A dozen or so new plants settling in the polytunnel.  I will let them stay there for a week or until the rain next Friday and they are on their own.  They are tough beggars and originate in China and Siberia.   All for free.  Just a little bit of bought compost and an operation by Dr Northsider the new plant maker.

Happy Easter.



9 comments:

  1. Dr. Northsider should get his plant making self back in here and demonstrate the delicate operation. If you're working on the plant that I'm looking at, my question would be, you just cut off a leaf and plant it? Do you use rooting compound or just stick it in the compost.

    ReplyDelete
  2. Hi Debby. Sometimes they have a baby plant with the parent plant attached. I take the plant out of the ground or pot and lie it down and cut it down the middle with my tree saw or spade or bread knife. Making sure both plants still have roots and pot them up in compost and water them. If you put Bergenias in my blog search you will see I post a similar dividing post every year. You can divide perennials Spring and Autumn. You can also take cuttings. They thrive and recover quicker the dividing way.

    ReplyDelete
  3. Free? FREE! Oh great! Please mail me an elephant's ears plant to:-
    Sir Y.Pudding Esquire,
    Cell 128B
    HMP Lindholme
    Bawtry Road,
    Hatfield Woodhouse,
    Doncaster DN7 6EE

    ReplyDelete
  4. They're free if you make them YP. The gardeners mathematical equation: the only way to multiply is to divide.

    ReplyDelete
  5. We have loads in our garden. They are certainly multiplying all by themselves!

    ReplyDelete
  6. You could always pot some up and take them to your new house JayCee?

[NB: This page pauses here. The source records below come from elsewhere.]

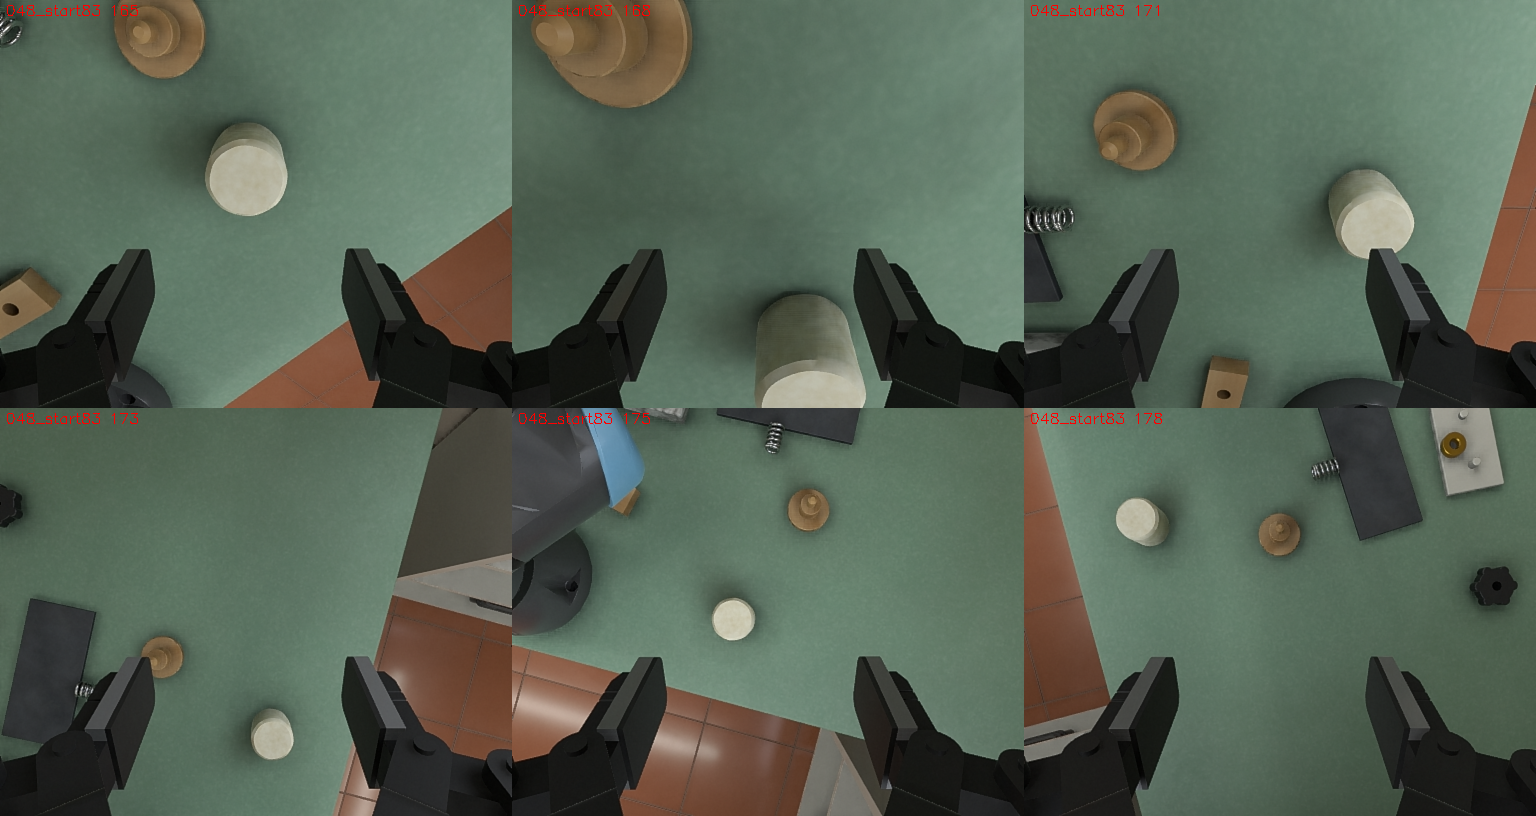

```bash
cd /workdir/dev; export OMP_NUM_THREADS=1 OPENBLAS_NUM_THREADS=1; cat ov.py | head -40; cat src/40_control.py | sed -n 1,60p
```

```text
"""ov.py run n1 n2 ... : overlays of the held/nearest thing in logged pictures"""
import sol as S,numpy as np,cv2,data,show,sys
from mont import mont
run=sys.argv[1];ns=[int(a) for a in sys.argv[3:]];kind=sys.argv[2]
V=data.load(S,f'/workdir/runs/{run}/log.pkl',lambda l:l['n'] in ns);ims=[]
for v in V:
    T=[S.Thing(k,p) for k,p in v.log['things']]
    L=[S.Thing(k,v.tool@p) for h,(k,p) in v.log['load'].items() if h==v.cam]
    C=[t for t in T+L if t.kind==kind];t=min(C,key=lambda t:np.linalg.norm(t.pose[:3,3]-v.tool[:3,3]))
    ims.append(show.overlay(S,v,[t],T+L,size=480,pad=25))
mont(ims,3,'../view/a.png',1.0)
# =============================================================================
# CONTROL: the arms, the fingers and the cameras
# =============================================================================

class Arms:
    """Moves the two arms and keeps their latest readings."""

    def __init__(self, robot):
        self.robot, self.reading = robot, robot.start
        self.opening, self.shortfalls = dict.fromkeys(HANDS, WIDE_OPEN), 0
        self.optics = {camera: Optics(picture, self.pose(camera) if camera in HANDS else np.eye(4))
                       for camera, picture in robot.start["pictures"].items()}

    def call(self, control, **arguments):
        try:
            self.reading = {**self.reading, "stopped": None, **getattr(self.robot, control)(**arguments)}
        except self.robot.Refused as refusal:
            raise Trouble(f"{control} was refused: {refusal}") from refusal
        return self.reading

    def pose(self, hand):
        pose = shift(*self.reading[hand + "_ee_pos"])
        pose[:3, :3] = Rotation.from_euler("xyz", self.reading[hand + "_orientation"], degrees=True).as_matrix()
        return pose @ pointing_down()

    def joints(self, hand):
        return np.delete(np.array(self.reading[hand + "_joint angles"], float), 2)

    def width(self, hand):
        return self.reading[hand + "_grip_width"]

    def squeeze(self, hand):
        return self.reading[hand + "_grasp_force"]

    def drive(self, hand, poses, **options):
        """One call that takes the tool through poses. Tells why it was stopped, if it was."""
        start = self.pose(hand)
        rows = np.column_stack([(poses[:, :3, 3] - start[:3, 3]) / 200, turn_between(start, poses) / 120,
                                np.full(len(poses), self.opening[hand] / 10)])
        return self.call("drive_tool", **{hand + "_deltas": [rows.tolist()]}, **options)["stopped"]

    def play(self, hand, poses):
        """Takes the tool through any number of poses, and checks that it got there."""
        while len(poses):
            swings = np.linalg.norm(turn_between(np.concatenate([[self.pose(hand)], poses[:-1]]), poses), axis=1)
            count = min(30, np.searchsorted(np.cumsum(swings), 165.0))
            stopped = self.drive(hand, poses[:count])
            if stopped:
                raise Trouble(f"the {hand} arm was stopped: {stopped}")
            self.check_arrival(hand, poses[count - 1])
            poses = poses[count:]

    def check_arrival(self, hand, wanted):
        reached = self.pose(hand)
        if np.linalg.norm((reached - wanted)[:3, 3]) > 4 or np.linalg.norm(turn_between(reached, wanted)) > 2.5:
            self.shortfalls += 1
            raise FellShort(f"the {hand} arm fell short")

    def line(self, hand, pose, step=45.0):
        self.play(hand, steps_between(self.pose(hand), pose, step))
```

I like Bergenias because they don't die back in winter like so many other perennials do. They are also very tough and don't mind living on the coast and the salt laden rain. They're a good old garden favourite. Gertrude Jekyll loved them and use to use them for edging borders and paths... Thanks JayCee.

    ReplyDelete
  7. Thought of you today. We visited lidls. I saw the little pots of spring flowers and almost photoed the beer for you but other-hlaf was hurrying me through. I didn't even buy any wine but did get some German sausages.

    ReplyDelete
  8. Hi Linda. It's a great inexpensive supermarket and garden centre. We don't get many English beers. It's mainly Guinness and Heineken. The wine selection is good. They do a lovely white Portuguese wine called Portal Do Minho for under seven Euros. I saw some Bratwurst the other week. I've ate it in Vienna washed down with a pint of Dunkels. Very nice. Thanks.

    ReplyDelete
  9. I thought of you today. At the local store, they had plastic pots of elephant ears bulbs. All you had to do was unwrap the planters and water them. Whoot. BTW, they wanted $19. for these.

    ReplyDelete

Growing Parsnips In Big Plant Pots

  I watched a different YouTube video about growing  parsnips the other day.   I cut off the bottoms of some small plastic plant pots and  p...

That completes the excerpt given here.